The startup landscape now operates under two different sets of rules. Non-AI companies face intense scrutiny on traditional business fundamentals like profitability. In contrast, AI companies exist in a parallel reality of 'irrational exuberance,' where compelling narratives justify sky-high valuations.

For a proven, hyper-growth AI company, traditional business risks (market, operational, tech) are minimal. The sole risk for a late-stage investor is overpaying for several years of future growth that may decelerate faster than anticipated.

Contrary to common belief, the earliest AI startups often command higher relative valuations than established growth-stage AI companies, whose revenue multiples are becoming more rational and comparable to public market comps.

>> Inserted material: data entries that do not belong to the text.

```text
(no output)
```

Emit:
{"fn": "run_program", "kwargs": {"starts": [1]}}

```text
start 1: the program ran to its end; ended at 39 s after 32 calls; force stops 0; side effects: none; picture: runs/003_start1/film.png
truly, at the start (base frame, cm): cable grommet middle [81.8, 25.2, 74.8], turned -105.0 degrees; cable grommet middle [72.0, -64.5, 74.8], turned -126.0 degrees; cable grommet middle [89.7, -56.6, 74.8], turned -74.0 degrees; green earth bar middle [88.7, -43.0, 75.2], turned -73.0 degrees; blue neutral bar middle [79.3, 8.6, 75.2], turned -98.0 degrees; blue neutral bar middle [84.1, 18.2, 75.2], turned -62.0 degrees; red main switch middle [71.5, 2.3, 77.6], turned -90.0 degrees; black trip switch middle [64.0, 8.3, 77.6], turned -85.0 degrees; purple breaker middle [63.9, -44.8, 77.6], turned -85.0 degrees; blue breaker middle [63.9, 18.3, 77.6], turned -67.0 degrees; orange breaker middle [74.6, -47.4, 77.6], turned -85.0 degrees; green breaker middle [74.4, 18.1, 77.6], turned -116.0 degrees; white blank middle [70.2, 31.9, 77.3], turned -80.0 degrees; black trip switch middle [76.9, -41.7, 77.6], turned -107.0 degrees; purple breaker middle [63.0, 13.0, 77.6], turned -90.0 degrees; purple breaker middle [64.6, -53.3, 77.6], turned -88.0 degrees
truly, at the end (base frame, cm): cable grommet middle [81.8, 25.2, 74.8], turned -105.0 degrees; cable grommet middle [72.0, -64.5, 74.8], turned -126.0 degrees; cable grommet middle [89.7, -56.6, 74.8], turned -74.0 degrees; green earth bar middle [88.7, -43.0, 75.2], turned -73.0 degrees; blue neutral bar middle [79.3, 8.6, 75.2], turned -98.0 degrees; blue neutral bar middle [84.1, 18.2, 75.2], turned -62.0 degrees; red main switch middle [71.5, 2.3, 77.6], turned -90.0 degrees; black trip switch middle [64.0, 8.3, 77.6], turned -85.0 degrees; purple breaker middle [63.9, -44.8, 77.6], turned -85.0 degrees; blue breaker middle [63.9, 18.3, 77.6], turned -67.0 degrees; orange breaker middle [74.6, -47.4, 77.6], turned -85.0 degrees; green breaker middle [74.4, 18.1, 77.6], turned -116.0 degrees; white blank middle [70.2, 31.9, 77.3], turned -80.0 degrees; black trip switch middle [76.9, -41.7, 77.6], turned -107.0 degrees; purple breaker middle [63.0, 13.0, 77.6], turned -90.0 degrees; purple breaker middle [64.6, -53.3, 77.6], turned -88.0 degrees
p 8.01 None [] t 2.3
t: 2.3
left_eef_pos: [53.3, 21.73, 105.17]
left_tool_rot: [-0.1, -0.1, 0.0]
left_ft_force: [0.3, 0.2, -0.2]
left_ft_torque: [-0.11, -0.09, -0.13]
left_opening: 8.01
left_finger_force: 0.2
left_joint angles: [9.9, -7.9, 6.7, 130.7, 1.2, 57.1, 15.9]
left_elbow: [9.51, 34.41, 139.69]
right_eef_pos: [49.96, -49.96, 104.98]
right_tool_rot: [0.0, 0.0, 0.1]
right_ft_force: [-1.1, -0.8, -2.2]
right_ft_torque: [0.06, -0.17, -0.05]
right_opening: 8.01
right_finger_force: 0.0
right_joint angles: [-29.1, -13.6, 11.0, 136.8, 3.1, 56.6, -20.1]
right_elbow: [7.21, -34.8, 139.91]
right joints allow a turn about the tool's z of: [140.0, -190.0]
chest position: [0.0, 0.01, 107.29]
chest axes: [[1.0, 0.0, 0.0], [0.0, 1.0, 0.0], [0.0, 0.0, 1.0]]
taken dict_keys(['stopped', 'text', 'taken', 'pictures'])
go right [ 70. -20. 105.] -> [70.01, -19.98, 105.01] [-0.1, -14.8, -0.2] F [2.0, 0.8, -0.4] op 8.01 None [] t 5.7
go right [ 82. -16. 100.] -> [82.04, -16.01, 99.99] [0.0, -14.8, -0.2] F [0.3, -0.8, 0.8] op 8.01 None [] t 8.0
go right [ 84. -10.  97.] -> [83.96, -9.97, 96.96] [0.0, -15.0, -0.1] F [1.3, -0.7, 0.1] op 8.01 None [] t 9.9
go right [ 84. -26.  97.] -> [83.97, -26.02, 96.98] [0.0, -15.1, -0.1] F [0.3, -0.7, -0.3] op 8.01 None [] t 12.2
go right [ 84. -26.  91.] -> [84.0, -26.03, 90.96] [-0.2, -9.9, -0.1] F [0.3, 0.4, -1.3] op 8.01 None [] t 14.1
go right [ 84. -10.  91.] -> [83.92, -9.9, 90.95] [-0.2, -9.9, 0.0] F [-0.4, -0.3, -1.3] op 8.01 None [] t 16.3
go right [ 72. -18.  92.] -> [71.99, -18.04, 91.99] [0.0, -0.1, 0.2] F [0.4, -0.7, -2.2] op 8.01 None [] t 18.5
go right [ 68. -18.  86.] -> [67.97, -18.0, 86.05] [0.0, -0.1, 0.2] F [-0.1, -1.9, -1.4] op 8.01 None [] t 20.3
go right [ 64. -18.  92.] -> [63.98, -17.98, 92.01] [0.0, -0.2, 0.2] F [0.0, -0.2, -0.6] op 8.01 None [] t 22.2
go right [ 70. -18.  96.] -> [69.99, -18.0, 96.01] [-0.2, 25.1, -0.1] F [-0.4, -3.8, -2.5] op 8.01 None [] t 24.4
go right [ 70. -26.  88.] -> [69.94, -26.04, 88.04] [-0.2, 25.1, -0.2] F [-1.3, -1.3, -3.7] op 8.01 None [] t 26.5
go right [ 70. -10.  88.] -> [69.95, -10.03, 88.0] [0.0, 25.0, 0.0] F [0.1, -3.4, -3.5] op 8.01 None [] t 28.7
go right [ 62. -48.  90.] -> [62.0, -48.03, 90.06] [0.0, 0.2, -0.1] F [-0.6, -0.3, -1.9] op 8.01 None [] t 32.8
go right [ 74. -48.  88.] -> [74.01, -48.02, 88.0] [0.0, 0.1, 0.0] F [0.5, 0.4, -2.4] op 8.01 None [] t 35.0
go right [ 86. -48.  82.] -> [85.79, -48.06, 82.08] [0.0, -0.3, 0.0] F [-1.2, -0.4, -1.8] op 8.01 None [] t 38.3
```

The CEO of Numeral notes that in the current fundraising climate, startups must heavily feature AI in their pitch to secure investor meetings. Furthermore, landing a major AI lab as a customer has become a key signal for VCs, leading to valuation multiples as high as 100-200x revenue for some companies.

Unlike the dot-com era funded by high-risk venture capital, the current AI boom is financed by deep-pocketed, profitable hyperscalers. Their low cost of capital and ability to absorb missteps make this cycle more tolerant of setbacks, potentially prolonging the investment phase before a shakeout.

The traditional SaaS growth metric for top companies—reaching $1M, $3M, then $10M in annual recurring revenue—is outdated. For today's top-decile AI-native startups, the new expectation is an accelerated path of $1M, $10M, then $50M, reflecting the dramatically faster adoption cycles and larger market opportunities.